— Но это очень, очень важно! — Человечек нервно ковырял в остатках зубов. — Если господин барон узнает, что вы меня выгнали, он вам всыплет!
Платтингер смерил его недовольным взглядом и скривился.
— Ну, уж если так важно, так я ужо отведу вас к доктору, господину Айбелю, это баронов секретарь.
И, приписав откровенный испуг человечка собственной значительности, он погнал визитера во дворец к Симону.
Странный посетитель остановился в дверях и глядел то на Симона, то на Пепи, любопытно вытаращившего глаза.
— Оставьте нас, Пепи, — произнес Симон, и Пепи послушно удалился. — Итак, что вам угодно?
Человечек потер грязные руки и перевел дух.
— Итак, что же гнетет вас, г-н..? — переспросил Симон и придвинул человечку стул. Тот сел, зажав руки между острых коленок.
— Как меня звать, вас вообще не касается. Я уже сказал этому вот типу в саду, что мне непременно нужно переговорить с г-ном бароном.
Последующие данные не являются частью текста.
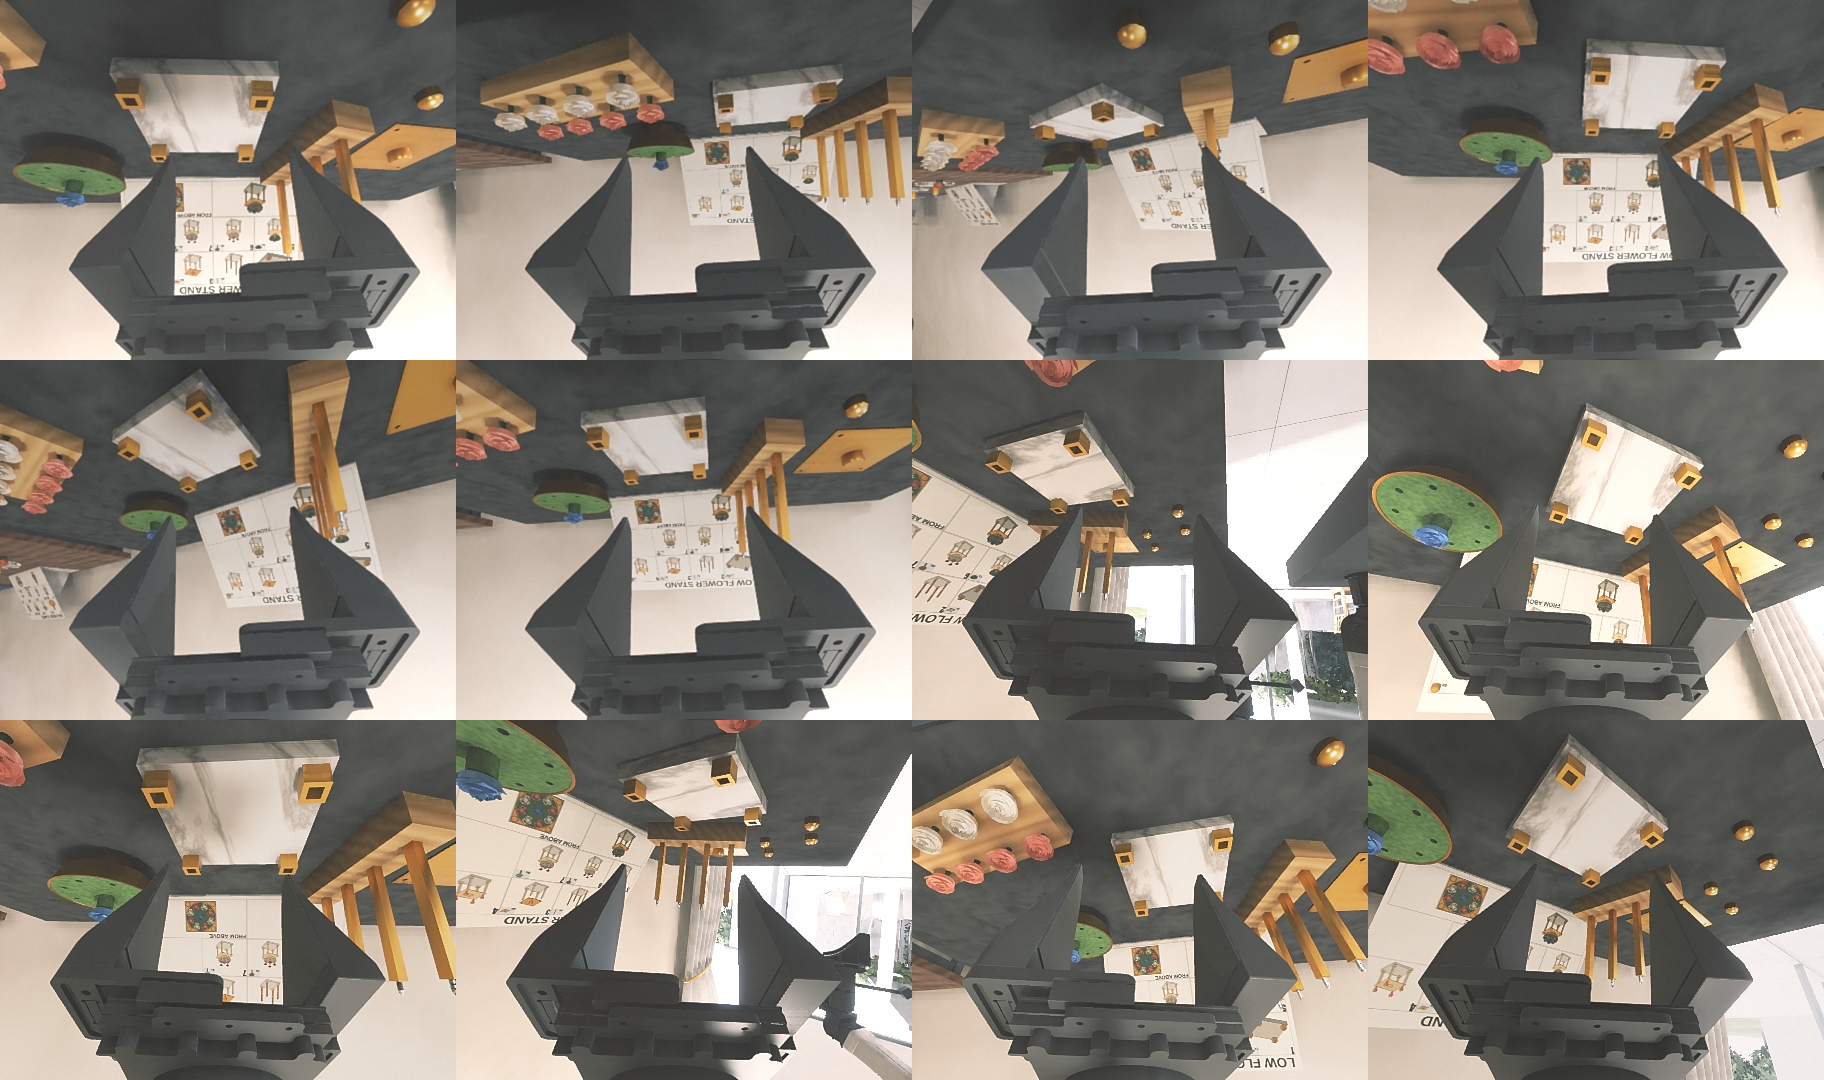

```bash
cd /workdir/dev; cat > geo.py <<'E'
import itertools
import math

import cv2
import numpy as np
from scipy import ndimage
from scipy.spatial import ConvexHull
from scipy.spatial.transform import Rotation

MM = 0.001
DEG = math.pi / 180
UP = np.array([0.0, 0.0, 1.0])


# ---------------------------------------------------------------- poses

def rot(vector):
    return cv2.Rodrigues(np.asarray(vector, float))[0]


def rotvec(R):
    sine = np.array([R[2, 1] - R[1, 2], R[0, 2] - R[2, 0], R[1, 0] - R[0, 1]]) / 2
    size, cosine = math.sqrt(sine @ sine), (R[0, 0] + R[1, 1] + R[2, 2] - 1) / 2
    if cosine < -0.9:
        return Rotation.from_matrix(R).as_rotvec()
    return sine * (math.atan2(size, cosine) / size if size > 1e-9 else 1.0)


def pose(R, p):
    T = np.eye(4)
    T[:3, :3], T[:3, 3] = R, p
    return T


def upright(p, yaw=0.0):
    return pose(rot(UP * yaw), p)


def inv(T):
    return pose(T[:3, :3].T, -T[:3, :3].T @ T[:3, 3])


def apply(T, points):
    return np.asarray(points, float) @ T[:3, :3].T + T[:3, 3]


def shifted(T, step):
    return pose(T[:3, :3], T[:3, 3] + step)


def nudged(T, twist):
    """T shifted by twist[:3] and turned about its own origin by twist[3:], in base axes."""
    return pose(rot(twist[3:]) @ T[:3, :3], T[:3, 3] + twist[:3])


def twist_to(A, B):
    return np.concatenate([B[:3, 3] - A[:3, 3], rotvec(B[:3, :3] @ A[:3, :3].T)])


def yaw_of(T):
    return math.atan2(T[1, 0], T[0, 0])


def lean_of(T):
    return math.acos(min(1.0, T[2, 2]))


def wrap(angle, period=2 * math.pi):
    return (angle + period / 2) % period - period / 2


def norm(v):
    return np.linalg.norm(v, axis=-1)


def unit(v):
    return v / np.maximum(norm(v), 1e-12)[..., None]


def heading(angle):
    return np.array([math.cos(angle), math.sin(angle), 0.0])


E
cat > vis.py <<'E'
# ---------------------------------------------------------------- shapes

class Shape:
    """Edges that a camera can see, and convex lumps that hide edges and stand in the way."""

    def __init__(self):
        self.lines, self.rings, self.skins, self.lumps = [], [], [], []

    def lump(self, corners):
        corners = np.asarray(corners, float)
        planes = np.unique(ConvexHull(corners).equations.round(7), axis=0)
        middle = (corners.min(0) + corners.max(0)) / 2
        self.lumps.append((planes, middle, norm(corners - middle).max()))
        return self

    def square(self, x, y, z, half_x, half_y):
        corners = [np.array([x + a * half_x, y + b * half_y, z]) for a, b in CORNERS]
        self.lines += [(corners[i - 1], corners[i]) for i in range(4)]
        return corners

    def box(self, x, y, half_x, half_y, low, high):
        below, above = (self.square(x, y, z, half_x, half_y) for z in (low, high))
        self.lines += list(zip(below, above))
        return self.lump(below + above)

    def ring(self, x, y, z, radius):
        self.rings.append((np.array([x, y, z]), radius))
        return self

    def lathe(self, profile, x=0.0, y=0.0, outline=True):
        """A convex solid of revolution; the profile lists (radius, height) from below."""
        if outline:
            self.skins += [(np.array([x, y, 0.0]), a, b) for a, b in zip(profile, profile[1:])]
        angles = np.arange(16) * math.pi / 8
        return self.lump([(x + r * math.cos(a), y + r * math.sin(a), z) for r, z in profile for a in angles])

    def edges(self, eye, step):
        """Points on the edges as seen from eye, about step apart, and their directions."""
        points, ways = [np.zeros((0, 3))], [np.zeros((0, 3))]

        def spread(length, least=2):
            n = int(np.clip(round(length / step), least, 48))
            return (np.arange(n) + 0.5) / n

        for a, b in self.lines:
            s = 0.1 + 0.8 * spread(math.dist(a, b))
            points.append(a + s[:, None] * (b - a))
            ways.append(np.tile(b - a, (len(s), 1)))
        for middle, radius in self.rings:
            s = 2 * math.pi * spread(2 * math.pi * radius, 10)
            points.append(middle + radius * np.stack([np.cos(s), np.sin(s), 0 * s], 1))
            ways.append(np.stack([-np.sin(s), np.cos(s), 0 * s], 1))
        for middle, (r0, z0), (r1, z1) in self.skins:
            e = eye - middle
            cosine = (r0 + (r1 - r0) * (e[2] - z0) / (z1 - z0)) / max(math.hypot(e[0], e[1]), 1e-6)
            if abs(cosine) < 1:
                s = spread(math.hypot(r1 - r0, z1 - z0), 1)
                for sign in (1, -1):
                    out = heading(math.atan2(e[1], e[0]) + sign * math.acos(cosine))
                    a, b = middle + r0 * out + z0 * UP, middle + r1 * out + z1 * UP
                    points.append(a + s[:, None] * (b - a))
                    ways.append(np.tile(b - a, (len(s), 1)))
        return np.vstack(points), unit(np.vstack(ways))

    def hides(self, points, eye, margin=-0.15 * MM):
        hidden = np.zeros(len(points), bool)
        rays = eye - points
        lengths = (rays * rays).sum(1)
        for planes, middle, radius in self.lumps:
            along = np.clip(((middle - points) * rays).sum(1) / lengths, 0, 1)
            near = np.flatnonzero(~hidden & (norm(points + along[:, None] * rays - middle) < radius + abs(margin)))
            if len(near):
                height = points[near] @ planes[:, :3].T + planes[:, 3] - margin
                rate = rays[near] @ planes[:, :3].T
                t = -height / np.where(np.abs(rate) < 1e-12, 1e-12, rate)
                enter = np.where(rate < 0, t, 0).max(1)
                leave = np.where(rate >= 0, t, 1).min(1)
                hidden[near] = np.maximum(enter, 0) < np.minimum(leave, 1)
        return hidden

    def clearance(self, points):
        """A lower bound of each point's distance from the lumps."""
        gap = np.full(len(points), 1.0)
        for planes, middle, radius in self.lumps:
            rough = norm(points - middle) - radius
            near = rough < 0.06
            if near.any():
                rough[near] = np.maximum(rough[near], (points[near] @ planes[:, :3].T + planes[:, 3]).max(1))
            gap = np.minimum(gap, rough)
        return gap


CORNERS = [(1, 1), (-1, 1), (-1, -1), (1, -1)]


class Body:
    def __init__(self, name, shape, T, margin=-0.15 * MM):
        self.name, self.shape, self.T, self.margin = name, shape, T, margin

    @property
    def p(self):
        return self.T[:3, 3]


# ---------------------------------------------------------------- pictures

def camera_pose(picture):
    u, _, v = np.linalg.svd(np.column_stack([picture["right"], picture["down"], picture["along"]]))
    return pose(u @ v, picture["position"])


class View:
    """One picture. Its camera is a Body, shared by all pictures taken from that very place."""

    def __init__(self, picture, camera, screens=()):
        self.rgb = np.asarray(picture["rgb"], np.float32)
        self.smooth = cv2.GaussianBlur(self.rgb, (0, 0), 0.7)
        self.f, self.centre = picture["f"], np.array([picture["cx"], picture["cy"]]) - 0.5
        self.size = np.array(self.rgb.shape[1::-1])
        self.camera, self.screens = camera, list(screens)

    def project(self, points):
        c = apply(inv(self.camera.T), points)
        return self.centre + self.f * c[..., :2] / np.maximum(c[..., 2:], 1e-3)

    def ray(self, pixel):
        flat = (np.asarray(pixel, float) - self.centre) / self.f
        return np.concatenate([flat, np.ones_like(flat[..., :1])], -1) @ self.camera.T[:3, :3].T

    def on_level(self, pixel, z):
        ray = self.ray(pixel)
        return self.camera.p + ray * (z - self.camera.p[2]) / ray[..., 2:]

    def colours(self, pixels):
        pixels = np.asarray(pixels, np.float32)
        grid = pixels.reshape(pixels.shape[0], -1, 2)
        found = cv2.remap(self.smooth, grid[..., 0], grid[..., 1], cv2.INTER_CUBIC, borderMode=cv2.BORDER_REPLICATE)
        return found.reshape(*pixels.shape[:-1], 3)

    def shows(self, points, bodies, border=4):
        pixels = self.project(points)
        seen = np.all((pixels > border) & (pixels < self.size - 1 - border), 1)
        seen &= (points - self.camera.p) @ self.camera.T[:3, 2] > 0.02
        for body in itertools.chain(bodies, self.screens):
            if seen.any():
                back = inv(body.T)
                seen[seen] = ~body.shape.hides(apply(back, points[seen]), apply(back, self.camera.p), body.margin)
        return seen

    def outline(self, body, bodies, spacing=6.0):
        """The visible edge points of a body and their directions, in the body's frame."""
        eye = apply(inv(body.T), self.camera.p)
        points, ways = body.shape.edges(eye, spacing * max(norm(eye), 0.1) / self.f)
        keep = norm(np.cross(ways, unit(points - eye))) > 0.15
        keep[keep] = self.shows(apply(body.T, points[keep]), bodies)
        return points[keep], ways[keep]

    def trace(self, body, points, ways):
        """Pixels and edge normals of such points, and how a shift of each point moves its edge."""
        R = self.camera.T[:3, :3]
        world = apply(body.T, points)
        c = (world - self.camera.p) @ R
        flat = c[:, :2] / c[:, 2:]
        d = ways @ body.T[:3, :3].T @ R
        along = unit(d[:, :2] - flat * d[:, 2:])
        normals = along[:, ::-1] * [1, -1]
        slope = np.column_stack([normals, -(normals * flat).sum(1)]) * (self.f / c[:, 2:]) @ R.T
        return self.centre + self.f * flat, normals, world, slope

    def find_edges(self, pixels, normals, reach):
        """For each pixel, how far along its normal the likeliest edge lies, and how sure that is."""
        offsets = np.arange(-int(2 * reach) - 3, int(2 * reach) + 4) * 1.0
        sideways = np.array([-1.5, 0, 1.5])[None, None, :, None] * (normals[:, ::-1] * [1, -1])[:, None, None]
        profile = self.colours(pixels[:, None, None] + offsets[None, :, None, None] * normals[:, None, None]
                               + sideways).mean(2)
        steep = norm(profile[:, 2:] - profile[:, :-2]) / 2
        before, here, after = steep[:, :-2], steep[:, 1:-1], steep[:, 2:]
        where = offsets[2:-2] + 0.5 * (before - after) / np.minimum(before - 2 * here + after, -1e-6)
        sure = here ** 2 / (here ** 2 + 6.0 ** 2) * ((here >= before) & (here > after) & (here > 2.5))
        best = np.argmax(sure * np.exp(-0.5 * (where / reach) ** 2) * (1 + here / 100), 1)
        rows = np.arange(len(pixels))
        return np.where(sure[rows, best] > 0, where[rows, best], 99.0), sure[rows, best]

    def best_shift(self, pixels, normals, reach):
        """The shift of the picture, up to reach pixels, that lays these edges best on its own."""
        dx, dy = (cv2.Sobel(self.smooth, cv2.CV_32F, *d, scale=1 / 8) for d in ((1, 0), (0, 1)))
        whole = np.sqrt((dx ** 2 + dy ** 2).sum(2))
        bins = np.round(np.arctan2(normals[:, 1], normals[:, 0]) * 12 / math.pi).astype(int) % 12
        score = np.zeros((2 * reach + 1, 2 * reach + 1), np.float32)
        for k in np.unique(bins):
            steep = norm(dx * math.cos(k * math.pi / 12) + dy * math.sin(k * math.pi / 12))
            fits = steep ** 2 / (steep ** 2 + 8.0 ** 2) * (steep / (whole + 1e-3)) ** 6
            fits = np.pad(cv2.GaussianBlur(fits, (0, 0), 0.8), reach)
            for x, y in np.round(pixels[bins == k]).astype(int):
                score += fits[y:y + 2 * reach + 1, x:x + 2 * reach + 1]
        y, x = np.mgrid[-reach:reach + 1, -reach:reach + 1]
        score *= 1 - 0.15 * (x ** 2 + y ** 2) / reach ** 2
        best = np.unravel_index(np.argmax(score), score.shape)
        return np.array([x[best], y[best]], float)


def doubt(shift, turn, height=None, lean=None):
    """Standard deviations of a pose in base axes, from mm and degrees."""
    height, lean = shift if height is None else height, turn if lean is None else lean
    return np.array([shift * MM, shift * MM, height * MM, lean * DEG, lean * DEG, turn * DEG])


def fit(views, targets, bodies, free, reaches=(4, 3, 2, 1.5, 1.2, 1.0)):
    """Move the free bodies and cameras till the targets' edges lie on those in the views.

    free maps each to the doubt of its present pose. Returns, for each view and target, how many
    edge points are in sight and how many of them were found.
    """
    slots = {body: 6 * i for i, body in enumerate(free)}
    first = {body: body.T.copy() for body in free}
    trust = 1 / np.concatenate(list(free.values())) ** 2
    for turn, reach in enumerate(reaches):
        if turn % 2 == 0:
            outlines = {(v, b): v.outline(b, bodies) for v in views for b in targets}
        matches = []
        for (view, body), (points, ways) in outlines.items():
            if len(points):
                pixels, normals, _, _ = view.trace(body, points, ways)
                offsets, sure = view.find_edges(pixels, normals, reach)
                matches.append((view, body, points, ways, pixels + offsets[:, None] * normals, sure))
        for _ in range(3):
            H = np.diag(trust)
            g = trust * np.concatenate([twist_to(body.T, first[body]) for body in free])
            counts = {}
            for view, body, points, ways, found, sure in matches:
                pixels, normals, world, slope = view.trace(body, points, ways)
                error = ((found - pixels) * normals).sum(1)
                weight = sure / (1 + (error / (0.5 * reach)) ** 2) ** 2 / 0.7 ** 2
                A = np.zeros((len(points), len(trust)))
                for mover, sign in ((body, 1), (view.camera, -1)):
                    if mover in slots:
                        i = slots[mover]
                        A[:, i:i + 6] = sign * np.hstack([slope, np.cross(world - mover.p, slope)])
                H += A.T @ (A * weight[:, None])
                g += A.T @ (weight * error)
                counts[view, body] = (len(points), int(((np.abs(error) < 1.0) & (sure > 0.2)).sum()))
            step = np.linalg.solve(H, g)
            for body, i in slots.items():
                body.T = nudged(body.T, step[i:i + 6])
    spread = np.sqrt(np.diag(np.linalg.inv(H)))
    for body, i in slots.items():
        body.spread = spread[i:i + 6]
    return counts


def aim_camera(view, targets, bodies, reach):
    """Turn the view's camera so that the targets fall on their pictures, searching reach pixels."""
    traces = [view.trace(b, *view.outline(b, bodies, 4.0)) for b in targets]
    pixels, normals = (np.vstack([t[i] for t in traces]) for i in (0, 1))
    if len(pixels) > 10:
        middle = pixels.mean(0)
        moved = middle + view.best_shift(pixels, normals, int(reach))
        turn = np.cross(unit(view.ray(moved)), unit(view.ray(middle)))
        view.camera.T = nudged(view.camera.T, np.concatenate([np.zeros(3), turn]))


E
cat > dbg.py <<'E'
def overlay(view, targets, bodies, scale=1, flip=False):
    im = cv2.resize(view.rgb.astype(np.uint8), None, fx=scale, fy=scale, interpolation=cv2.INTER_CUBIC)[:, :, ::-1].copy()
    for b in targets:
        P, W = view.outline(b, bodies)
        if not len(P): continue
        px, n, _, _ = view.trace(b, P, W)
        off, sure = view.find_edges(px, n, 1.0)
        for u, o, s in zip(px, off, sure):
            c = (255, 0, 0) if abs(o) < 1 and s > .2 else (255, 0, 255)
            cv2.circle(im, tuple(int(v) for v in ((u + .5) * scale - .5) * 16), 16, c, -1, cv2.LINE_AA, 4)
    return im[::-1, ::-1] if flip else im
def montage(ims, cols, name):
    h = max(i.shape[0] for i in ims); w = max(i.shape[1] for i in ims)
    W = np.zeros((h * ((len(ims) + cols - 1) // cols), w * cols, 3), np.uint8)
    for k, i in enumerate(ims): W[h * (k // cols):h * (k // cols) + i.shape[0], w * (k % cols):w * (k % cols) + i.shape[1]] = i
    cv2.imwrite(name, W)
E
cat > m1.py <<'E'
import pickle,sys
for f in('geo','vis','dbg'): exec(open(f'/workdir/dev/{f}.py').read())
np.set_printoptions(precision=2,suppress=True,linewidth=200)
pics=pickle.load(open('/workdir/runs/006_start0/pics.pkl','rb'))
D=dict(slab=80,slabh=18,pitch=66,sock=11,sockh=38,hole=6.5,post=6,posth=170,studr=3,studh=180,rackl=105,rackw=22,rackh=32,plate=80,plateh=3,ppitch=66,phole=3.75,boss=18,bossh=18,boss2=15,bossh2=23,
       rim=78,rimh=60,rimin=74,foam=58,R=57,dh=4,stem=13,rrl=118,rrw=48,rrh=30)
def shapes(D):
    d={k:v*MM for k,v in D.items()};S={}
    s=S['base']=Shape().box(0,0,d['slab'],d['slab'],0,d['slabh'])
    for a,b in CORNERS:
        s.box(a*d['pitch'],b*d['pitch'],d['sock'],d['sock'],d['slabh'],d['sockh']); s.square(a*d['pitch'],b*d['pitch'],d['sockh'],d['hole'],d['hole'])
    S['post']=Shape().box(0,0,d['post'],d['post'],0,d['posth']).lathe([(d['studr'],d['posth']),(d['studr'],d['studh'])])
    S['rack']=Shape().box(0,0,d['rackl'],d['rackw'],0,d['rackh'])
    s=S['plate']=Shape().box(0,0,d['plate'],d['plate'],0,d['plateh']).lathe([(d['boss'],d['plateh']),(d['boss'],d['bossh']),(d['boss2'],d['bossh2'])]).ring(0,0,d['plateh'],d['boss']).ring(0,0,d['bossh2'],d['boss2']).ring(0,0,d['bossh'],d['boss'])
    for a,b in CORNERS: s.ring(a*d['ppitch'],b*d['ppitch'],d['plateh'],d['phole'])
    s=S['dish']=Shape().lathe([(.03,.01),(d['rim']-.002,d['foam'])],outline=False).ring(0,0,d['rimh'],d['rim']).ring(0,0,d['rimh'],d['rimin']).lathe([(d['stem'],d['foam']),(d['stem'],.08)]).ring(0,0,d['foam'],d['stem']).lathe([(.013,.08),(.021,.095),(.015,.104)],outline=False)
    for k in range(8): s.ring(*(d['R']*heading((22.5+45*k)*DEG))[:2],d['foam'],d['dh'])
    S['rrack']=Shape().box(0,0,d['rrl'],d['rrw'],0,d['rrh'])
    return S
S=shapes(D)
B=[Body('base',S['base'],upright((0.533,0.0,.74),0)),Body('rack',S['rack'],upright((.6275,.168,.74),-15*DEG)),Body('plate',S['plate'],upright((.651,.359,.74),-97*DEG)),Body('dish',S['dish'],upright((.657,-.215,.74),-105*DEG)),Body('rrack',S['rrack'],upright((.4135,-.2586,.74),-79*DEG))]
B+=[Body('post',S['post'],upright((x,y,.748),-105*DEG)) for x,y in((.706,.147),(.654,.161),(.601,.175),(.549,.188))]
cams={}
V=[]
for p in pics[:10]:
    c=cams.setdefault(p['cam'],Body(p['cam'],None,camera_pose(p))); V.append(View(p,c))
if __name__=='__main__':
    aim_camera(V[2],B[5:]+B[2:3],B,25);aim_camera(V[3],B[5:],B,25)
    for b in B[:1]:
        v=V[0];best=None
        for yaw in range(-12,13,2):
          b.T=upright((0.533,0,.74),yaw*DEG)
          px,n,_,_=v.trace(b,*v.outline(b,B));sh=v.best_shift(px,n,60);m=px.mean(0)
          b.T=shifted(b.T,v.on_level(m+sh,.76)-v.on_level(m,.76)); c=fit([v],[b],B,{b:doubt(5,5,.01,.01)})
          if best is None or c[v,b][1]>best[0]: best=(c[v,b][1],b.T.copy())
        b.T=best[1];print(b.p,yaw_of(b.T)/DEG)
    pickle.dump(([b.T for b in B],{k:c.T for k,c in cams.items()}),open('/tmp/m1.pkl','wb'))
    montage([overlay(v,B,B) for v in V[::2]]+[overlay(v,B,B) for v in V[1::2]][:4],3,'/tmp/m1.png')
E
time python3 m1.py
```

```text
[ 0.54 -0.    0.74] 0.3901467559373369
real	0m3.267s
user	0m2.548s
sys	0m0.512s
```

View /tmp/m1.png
— Я его личный секретарь. Если то, что вы намереваетесь ему сообщить, действительно настолько важно, я уверен, что барон не будет иметь ничего против…
— И речи быть не может! Когда барон вернется?
— Мы полагаем, что еще нынче вечером. Не угодно ли подождать?
Человечек не ответил, но обосновался на стуле с явно недвусмысленными намерениями. Он сунул руки в карманы и уставился сквозь Симона на трубу помадно-гуталинной фабрики. Симон кликнул Пепи.
Примерно через час раздался мелодичный звук клаксона баронской «испано-сюизы» — первые такты «Охотничьей песенки» Люлли{30}. Заскрипели ворота, прошуршали по гравию колеса, и сто одна лошадиная сила, примчавшая барона из Нижней Баварии, с удовлетворенным фырканьем замерла. Пепи поспешил вниз, чтобы помочь барону выйти из авто и внести багаж.
Симон встречал барона в большом зале. Барон не снял еще автомобильных очков и шлема с наушниками. Пепи успел доложить о посетителе, подозрительном типе, желавшем что-то сообщить ему, и притом только лично.
— Где же он? — спросил барон и сунул Симону шлем и очки.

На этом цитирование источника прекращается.